文/李国华、赵子龙
访谈时间:2010年8月28日
访谈地点:北京、重庆
赵子龙(以下简称赵):“一根有质量的线条对我来说是一条可以向心灵深处通幽的曲径”,那么你的绘画线条的气质与你个体生命的气质有什么关系?
王俊(以下简称王):线条成为我绘画的基本语言,很大部分原因是源于我对铜版画的学习,我喜欢铜版画沉静尊贵的古典气质。平常我习惯用细小的毛笔绘画,线条常常是纤细和脆弱的,曾经,我希望可以用极端脆弱的线条去呈现一种厚重的力量感,这种近乎悖论的关系是和我的生活体悟紧密相关,描绘的线条就象一根根敏感的毛细血管和神经末梢,也有些象脉动着的心电图,可以去触碰到自己内心的隐秘处。

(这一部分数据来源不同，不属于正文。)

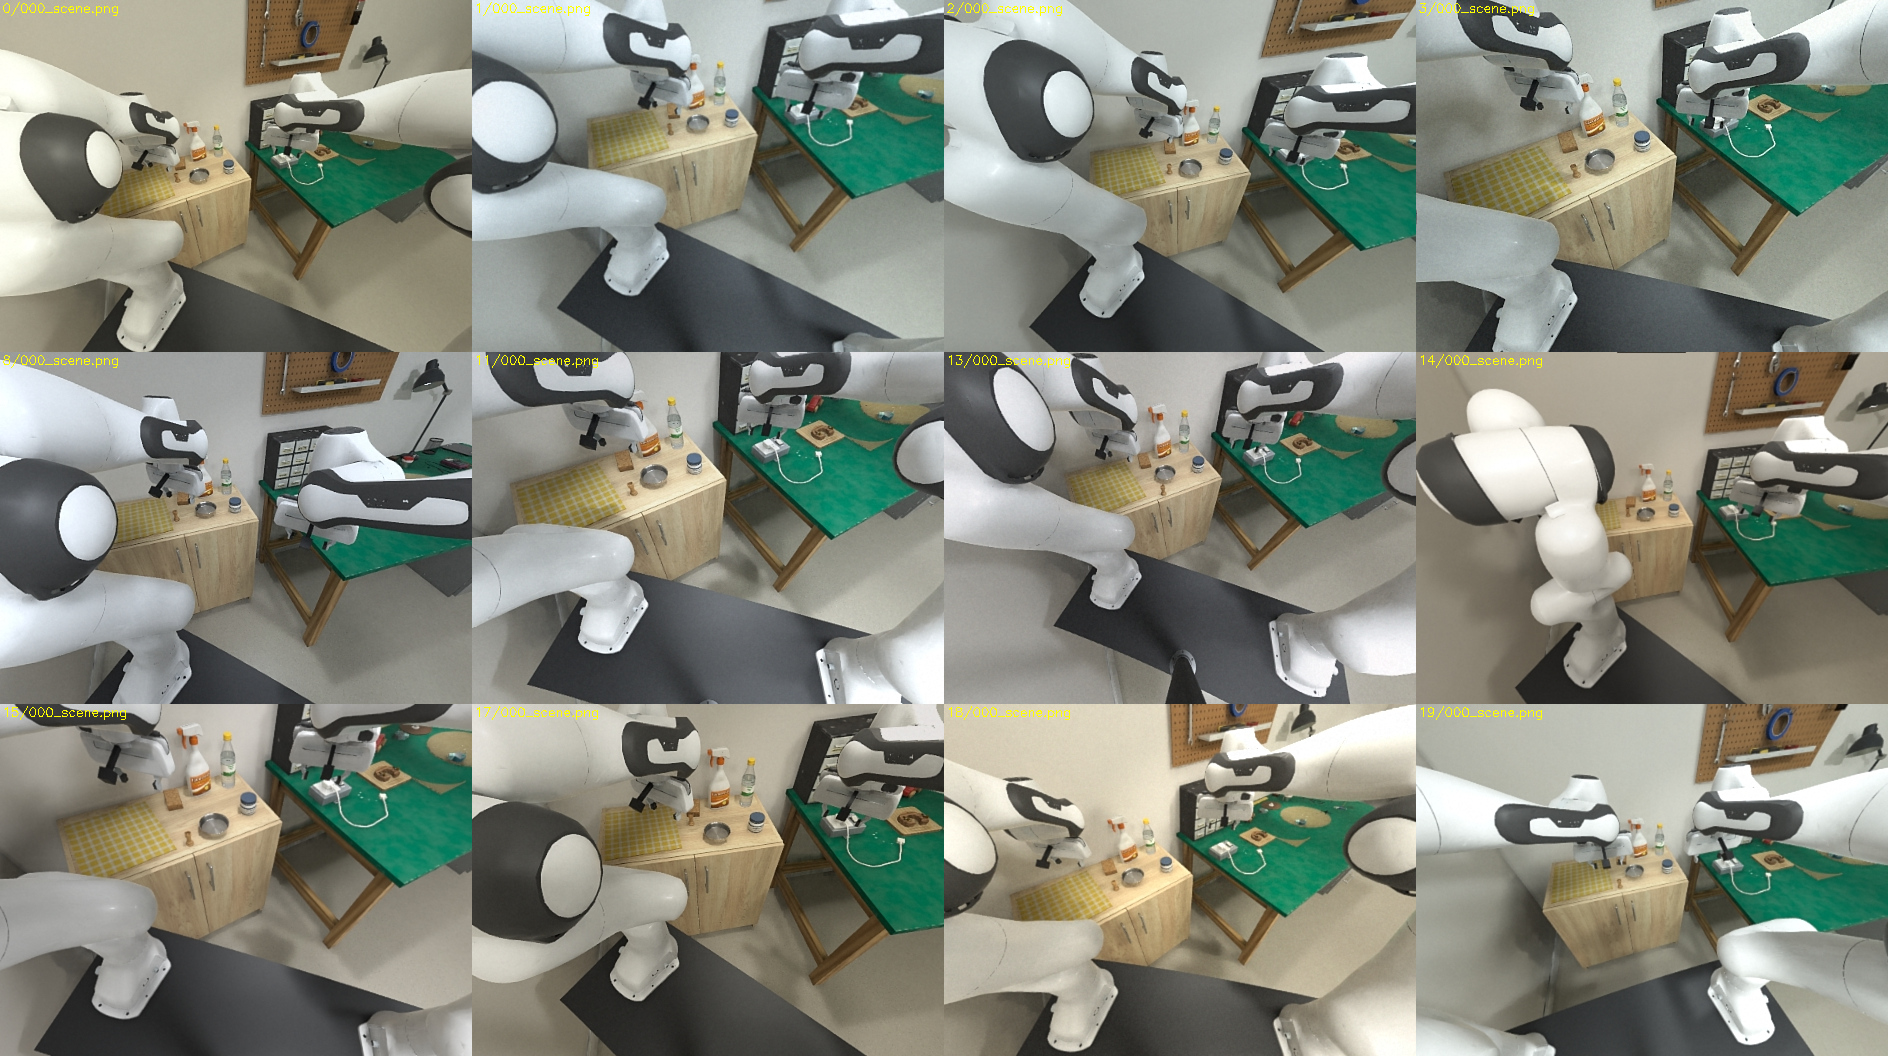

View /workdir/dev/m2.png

李国华(以下简称李):上文提到你希望用极端脆弱的线条去呈现一种厚重的力量感,这种近乎悖论的关系是和你对生活体悟相关,那么你对于生命的最大体悟是什么?
王:生命的渡过是有重量的,充满各种无常的梦觉,有着太多的不确定,不必太执于一点,
尽量以简单的心态去平衡得和失的关系,尽量对每一天保持好奇心吧。
王俊《阅读·被涂写的诱饵》,行为,2003年
李:在你画面中出现的一些由曲线构成的具象图形,代表了什么?在你看来绘画的本质在于“观看的呈现”,能否进行阐述?
王:由线条构成的形象就是如其所示吧,这些图像的选择并没有特别的指涉或隐喻,相反我是有意在绘画中模糊明确的图像意义。很多时候,我也在想绘画的本质是什么?或者说在今天绘画何为?如果去除附着在绘画表面上的那些诸如文学、社会学、宗教或历史的外衣,绘画只剩一个图像本身,只是在大多数时候我们强化了绘画的叙事、载道或情感功能,给一个图像赋予了太多复杂的意义。绘画首先还是关乎视觉经验的一种活动,绘画不应该是社会学的插图或哲学的附庸,我更愿意将绘画视为一种纯观看的结晶,是一种捕捉“象”的行动,是观看一个“象”的迷踪所留下的证据。但在绘画中实际上是不能够完全捕捉住一个“象”的,它在时间的流里滑动和闪烁,瞬间清晰又瞬间扑朔迷离,是眼睛观看的物象也是心灵关照的世事。纯粹的观看更接近存在本身。其实这依然是一种陈词滥调,在整个现代艺术史上,“什么是绘画?”是一个持续至今被不断讨论的问题,从塞尚对一个物的凝视,从马格里特对图像错觉和歧义的处理开始就不断有人加入讨论的行列,也持续地给出不同的方案,问题的根还是在那儿,重要的是从什么角度和用什么方式讨论问题,新的语言方式产生于独立的观看视角,几十年来一直都有新的讨论方式出来体现作者思考的价值,反过来也促成问题自身的更新。我的绘画创作是从这个角度切入的。历史最本质的问题其实并没有大的改变,改变的是阐释方式和解题方式。我相信,绘画的历史其实也可看作一部视觉经验的流变史,题材和内容也许会随着世事而变幻、消逝,最终能留下来的还是艺术家个体对外部观看所提炼创造出的新绘画语言。
李:除了绘画,你涉猎的领域还包括装置、摄影,这些作品是沿着一条怎样的脉络?在不同的阶段去掉了什么,又得到了什么?今天你看来所有艺术形式的共同之处是什么?
王:我的创作一直在发展,虽然使用的媒介在变化,但作品内部持续的关注点和语法却是相互关联的。基本是在两条线索上交替进行着,从前几年对知识、阅读的质疑到目前绘画对观看本身的关注,这是一条向内的线索;另外一条比较倾向于对社会变化的反应,这种类型的作品比例小一些,两条线互相交错、跳跃着在进行。我愿意作品与作品之间保持一种弹性,作品的意义有时候是在这种弹性中相互注解和印证产生的。创作是一个不断认识自己的过程,也是自己对外部做出的自然反应,行走的目光总是朝向黑暗的前方,留下跌跌撞撞的足迹,不同的足迹互为印证和参照,或许途中只是选择了不同的鞋子。现在我已很少用摄影作为创作的手段,因为我没有找到合适可靠的方法。我越来越认识到,尽量用自己可把控的方式去做作品,尽量自然一些,尽量诚实的去靠近自己的内心是最重要的。我迷恋手工和细节,我乐意将这种迷恋置于简洁和静默的氛围中,这在我几乎所有的作品中都有体现。